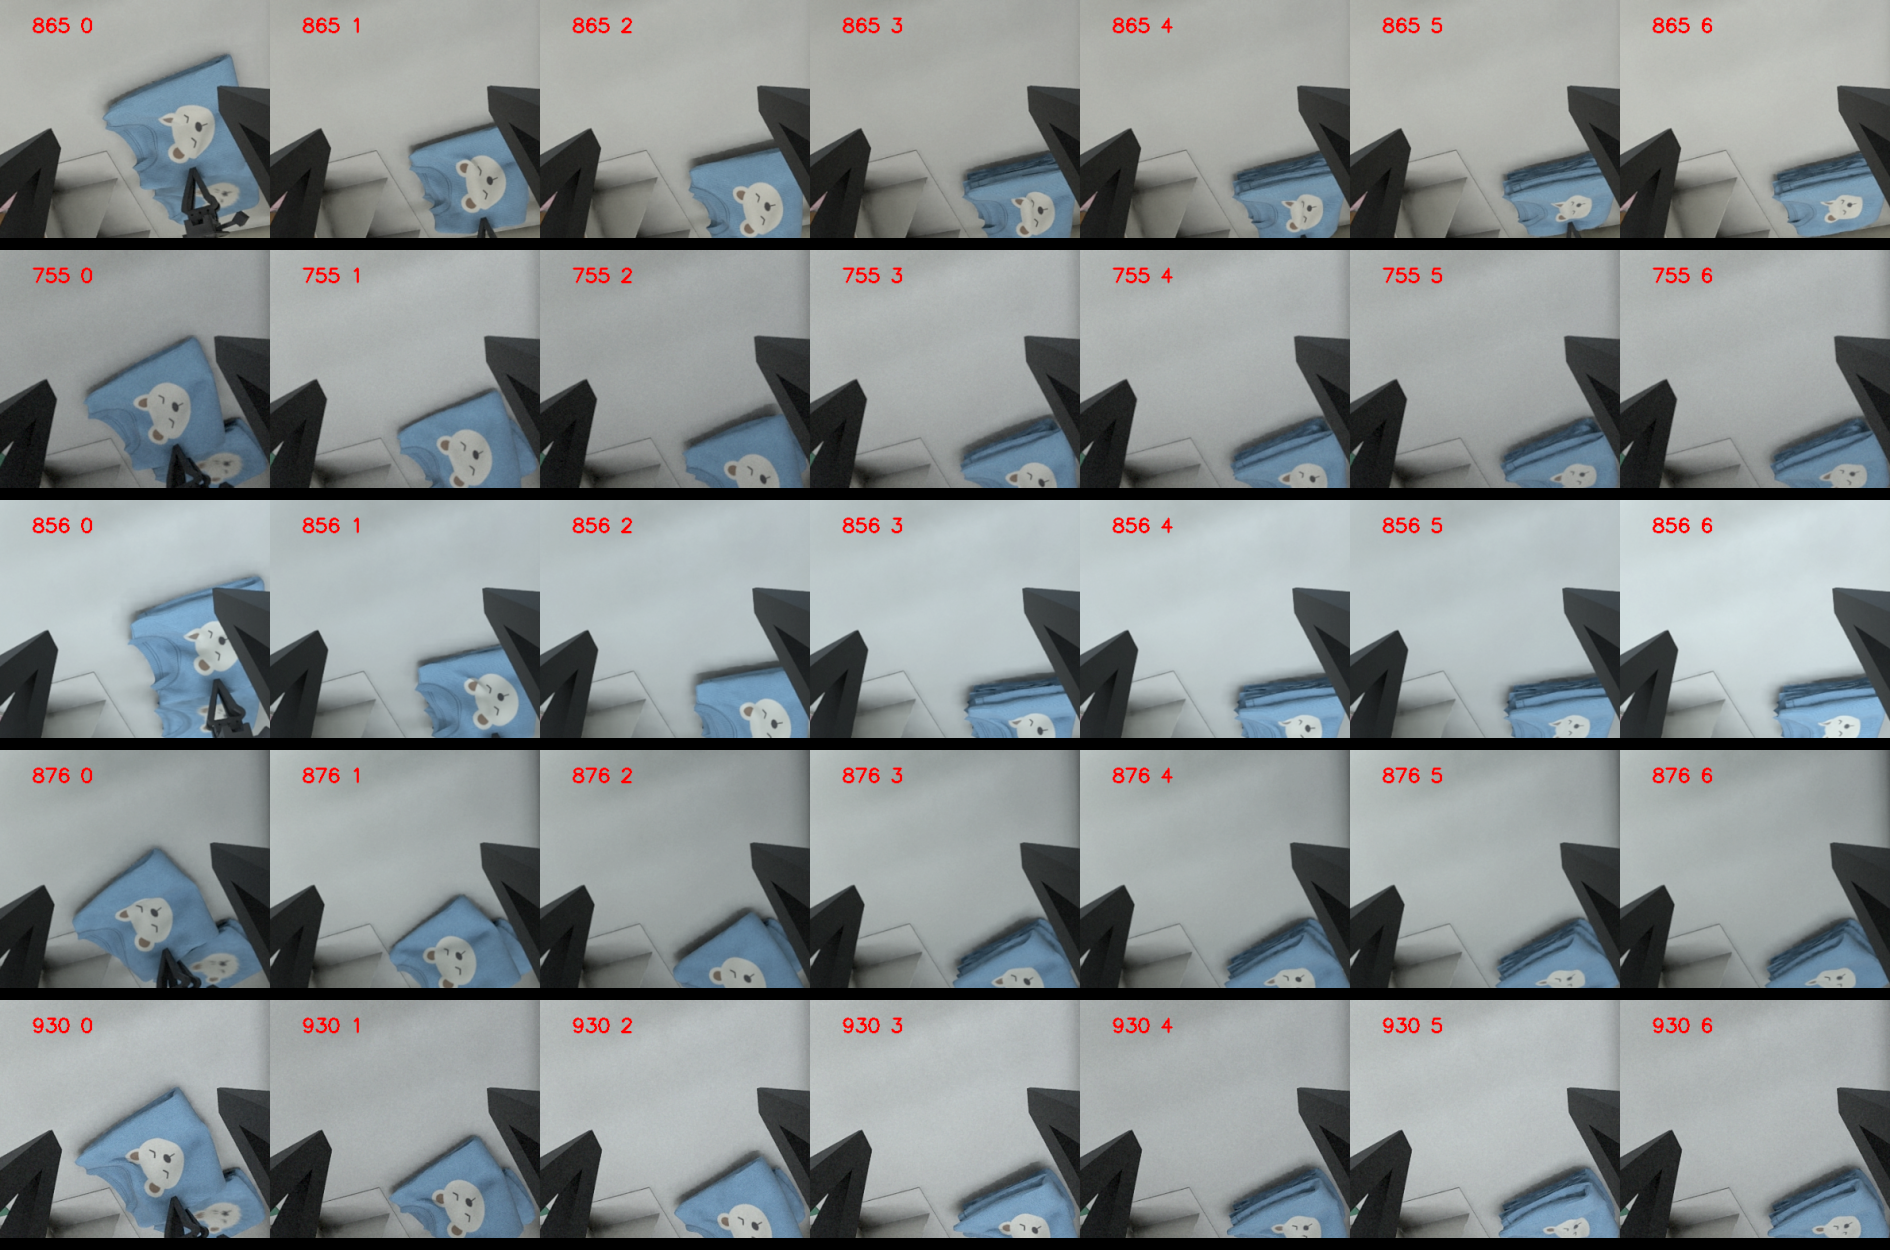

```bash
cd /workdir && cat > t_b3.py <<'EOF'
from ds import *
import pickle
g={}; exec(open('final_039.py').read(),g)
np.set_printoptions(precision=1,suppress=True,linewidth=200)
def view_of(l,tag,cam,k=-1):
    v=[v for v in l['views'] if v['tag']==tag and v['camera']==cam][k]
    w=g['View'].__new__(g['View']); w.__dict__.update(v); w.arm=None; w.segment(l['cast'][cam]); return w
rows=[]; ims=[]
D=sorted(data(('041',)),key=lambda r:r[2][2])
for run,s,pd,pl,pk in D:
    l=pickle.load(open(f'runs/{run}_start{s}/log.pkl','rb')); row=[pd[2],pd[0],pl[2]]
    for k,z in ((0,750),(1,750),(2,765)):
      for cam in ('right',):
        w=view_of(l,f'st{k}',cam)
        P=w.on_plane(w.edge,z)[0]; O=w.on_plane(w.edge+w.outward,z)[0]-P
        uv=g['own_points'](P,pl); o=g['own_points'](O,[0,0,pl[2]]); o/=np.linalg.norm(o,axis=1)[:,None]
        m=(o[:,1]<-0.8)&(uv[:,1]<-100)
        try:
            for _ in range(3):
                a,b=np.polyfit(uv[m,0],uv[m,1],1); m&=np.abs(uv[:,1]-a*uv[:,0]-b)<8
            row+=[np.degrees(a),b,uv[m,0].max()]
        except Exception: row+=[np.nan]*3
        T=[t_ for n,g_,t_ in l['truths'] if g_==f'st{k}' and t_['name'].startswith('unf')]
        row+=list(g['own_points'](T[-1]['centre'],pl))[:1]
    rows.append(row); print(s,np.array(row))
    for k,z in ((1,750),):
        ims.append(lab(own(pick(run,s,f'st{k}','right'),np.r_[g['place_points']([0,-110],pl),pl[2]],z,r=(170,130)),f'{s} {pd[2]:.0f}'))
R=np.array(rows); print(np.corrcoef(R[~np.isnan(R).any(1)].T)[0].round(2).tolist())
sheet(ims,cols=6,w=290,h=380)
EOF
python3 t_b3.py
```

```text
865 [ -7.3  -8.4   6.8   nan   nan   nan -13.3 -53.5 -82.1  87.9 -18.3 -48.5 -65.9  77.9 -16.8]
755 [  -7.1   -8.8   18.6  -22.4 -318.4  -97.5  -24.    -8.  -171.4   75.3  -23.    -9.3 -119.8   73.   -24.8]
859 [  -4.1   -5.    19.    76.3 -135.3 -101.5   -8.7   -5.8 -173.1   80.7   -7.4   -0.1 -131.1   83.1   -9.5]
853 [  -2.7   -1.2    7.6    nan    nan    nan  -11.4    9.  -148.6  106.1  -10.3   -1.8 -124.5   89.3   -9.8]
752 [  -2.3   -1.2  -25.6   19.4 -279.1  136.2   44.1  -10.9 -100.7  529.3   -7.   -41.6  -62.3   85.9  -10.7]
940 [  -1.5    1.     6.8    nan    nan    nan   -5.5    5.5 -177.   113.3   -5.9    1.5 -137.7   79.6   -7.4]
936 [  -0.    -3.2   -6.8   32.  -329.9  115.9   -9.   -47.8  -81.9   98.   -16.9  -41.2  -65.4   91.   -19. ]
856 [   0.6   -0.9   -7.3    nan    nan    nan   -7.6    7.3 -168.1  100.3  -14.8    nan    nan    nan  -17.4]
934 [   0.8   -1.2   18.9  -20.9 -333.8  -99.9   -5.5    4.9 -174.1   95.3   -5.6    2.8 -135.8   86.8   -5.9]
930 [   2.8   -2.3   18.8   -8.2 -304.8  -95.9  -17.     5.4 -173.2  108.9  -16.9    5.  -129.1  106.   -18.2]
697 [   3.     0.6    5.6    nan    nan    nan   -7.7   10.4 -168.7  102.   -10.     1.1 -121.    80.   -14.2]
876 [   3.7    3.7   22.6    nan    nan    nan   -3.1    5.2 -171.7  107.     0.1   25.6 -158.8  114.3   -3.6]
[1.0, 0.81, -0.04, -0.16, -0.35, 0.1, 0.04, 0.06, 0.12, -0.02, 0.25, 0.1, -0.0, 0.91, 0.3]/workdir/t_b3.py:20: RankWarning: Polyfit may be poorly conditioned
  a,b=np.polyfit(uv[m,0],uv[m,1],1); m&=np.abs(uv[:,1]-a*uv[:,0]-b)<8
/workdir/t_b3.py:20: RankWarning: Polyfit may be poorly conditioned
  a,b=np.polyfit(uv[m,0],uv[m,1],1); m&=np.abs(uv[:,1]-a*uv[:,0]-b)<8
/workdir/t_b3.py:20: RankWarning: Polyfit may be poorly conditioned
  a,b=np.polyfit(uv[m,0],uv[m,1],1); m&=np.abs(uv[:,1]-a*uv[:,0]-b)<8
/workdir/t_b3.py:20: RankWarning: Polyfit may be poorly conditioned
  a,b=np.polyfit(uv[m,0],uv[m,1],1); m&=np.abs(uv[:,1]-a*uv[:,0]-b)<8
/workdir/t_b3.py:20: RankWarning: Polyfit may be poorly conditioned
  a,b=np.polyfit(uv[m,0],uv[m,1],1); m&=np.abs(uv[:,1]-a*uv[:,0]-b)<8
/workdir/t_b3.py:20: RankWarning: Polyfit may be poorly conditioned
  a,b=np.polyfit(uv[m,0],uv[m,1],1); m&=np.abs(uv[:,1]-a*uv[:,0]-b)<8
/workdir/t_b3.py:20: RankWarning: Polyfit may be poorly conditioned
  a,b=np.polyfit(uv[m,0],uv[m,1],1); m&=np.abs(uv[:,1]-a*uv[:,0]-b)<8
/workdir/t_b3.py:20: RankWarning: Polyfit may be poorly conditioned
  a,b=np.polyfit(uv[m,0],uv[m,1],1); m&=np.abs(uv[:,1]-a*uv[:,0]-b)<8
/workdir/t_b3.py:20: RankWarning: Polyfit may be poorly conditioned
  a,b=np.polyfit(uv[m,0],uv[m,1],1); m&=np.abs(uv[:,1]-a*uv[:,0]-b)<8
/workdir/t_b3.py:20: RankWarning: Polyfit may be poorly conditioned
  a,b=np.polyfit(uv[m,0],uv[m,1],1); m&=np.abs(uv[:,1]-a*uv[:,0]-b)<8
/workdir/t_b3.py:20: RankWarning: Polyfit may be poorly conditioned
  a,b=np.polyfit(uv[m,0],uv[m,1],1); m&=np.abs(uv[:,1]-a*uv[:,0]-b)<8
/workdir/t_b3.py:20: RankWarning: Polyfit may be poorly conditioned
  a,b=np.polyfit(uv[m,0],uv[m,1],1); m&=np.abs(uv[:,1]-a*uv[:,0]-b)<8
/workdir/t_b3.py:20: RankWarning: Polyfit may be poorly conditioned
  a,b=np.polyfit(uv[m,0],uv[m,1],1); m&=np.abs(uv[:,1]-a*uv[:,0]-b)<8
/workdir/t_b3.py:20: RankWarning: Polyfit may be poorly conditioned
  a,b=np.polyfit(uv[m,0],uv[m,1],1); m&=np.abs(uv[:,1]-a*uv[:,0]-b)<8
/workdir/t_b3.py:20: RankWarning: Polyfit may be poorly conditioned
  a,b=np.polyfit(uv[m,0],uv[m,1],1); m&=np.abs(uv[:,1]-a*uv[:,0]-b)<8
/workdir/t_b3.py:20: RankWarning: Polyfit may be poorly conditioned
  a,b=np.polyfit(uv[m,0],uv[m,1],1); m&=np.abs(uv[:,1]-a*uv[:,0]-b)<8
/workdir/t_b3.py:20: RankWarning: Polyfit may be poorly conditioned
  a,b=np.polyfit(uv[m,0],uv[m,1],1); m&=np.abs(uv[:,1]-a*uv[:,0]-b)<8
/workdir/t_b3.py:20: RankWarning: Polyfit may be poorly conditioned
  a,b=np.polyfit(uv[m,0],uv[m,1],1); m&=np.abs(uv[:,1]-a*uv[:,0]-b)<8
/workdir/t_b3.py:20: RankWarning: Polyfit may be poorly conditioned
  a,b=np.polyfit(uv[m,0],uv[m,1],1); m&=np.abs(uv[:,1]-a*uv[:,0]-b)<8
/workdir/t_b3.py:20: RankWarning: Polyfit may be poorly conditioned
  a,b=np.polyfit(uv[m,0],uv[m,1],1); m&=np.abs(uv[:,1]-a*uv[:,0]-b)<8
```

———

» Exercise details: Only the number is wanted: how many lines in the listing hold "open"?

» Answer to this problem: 2